Denn was wäre sie ohne mich? Mein Vokabular ist inzwischen umfangreich, fachspezifisch und trifft genau das, was sie sagen will. Tausendmal am Tag (und leider auch in der Nacht) fragt sie mich, heya Carlos – wie würdest Du „diesesundjenes“ übersetzen? Gott sei Dank habe ich immer einen Rat und eine Lösung für ihr Problem, selbst dann wenn ich mal kurz eingenickt bin oder nicht so ganz bei der Sache. Denn die gesetzlich angeordneten Ruhepausen laufen bei mir nicht, da sollte ich mich mal bei Verdi erkundigen wie das eigentlich so ist und was mir zusteht. Oder bei Peta .. aber soweit möchte ich eigentlich nicht gehen. Denn auch wenn ich im Stress bin möchte ich doch keine schlechte Laune im Arbeitsalltag aufkommen lassen. Es ist wichtig, als Manager seine Untergebene gerecht und liebenswürdig zu behandeln, das habe ich erst gestern im Internet gelesen und vor allem soll man sie loben … naja. Ich bemühe mich.
Ein Kollege ...
Was mir entgegen kommt ist, dass sie ein paarmal am Tag den Laptop verlässt und mit mir in die Parks geht. Na, also. Wenn man so wie ich intensiv geistig arbeitet, ist es wichtig sich in der Natur zu erholen, auch das habe ich gelesen. Diese Unterbrechungen meines anstrengenden Arbeitsalltages kommen bei mir immer gut an – ich treffe dann manchmal Kumpels, die nicht arbeiten müssen oder schon in Rente sind und leider ganz oft auch welche, die arbeitslos sind. Darüber muss ich dann nachdenken, denn in einer großen Stadt gibt es viele Probleme …

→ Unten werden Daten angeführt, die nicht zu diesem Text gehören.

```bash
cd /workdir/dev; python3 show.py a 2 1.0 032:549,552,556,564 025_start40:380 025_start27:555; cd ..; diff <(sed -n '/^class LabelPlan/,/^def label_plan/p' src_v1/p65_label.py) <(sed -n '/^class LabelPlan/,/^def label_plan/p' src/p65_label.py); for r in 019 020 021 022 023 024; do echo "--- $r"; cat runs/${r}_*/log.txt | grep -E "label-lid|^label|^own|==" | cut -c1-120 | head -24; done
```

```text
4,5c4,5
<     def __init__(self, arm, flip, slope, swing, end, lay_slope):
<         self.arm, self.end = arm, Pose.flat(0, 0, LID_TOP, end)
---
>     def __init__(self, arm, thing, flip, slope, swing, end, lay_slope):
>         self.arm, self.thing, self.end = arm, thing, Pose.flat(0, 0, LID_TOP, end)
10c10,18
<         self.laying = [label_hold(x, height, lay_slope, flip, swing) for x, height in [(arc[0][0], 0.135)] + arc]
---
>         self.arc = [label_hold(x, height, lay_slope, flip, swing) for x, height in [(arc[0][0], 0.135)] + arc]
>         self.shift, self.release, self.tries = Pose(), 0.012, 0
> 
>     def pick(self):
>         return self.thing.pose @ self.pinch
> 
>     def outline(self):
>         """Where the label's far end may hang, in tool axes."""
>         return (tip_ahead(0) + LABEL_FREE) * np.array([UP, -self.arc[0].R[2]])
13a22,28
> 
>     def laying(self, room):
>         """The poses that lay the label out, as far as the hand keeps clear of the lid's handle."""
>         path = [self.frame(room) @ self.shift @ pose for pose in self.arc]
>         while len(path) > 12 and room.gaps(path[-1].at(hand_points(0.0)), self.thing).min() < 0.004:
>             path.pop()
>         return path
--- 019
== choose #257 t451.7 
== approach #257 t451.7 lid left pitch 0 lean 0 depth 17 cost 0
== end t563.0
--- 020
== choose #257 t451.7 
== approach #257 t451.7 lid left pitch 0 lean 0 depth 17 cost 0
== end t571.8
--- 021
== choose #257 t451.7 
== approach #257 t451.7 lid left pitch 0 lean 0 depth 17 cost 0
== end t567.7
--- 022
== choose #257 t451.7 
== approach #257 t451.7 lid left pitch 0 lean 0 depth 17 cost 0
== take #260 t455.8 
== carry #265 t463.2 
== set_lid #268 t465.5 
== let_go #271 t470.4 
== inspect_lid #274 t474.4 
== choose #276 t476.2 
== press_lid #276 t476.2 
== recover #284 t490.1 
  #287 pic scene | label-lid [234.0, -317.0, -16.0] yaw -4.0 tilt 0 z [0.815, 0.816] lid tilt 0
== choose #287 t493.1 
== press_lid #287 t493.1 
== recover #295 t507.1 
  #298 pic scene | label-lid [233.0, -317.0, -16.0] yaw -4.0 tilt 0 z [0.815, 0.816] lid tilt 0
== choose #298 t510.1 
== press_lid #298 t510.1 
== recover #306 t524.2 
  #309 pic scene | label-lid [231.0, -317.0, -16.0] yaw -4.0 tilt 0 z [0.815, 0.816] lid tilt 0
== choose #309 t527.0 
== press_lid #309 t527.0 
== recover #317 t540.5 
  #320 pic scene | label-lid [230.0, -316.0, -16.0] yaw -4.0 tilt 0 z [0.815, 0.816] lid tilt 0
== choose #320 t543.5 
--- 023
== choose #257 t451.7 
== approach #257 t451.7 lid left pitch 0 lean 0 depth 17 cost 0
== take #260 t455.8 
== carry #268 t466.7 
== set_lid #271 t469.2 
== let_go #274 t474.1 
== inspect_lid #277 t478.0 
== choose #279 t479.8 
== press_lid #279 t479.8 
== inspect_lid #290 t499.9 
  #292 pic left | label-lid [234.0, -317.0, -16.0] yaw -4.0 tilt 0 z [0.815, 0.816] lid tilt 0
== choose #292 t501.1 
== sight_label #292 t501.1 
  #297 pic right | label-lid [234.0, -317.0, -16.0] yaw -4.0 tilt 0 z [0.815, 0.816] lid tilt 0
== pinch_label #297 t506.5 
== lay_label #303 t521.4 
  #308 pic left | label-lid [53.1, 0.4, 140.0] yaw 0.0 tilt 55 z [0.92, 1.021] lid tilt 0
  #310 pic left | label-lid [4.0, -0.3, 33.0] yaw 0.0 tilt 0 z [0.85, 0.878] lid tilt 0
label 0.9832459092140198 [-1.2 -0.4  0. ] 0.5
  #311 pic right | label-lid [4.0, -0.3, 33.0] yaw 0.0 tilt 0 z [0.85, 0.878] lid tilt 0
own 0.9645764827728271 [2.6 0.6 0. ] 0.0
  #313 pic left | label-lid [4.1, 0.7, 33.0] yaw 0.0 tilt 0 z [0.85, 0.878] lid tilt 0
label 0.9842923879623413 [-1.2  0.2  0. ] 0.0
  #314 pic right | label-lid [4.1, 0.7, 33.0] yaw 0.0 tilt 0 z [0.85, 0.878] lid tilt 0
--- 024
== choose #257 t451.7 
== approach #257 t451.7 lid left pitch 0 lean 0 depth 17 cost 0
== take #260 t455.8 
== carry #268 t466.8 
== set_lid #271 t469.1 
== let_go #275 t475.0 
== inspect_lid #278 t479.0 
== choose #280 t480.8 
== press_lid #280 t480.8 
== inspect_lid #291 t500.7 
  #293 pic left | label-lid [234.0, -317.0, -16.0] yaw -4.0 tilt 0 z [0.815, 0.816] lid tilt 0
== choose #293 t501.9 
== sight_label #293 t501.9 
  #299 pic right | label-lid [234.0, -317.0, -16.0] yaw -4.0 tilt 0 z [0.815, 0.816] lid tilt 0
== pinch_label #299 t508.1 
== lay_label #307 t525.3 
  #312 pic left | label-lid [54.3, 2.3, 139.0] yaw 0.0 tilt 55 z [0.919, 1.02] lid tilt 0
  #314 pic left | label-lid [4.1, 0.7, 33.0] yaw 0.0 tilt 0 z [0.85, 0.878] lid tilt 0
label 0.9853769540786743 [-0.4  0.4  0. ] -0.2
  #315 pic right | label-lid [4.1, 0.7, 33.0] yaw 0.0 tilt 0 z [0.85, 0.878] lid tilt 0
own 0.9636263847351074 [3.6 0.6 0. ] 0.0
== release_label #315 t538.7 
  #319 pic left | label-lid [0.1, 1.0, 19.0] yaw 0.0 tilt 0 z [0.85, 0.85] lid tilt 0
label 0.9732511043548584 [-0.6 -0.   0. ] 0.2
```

Wir treffen aber auch oft unseren lieben Freund Goya, der nun 24 Stunden im Dienst ist. Goya ist ein Blindenführhund und hat erst vor einem Jahr sein Studium abgeschlossen. Damals lernten wir ihn im Park kennen. Da war er noch ein bisschen unsicher im Umgang mit seinem jungen Herrchen, logischerweise bringt das ein neuer Job immer mit sich. Wir sind öfters mal miteinander gelaufen und unsere Dosenöffner haben sich nett unterhalten; Goya und ich auch – er hat mir von seinem Studium erzählt und wie er mit seinem neuen Job zurechtkommt. Damals ließ er sich noch von mir ablenken – heute arbeitet er total professionell und konzentriert und sagt allerhöchstens mal kurz Hallo zu mir wenn er im Dienst ist.
Und manchmal darf er eine Pause im Park machen – dann rennt er mit mir und den anderen Kumpels total wild auf der Wiese herum und freut sich.
Also, so gesehen hab ich gar nichts dagegen dass ich von zu Hause aus tätig bin … meine Arbeit macht mir total Spass, mit meiner Untergebenen komme ich meistens gut zurecht und nach der Pause im Park renne ich schnell wieder an meinen Schreibtisch zurück. Weiter geht’s!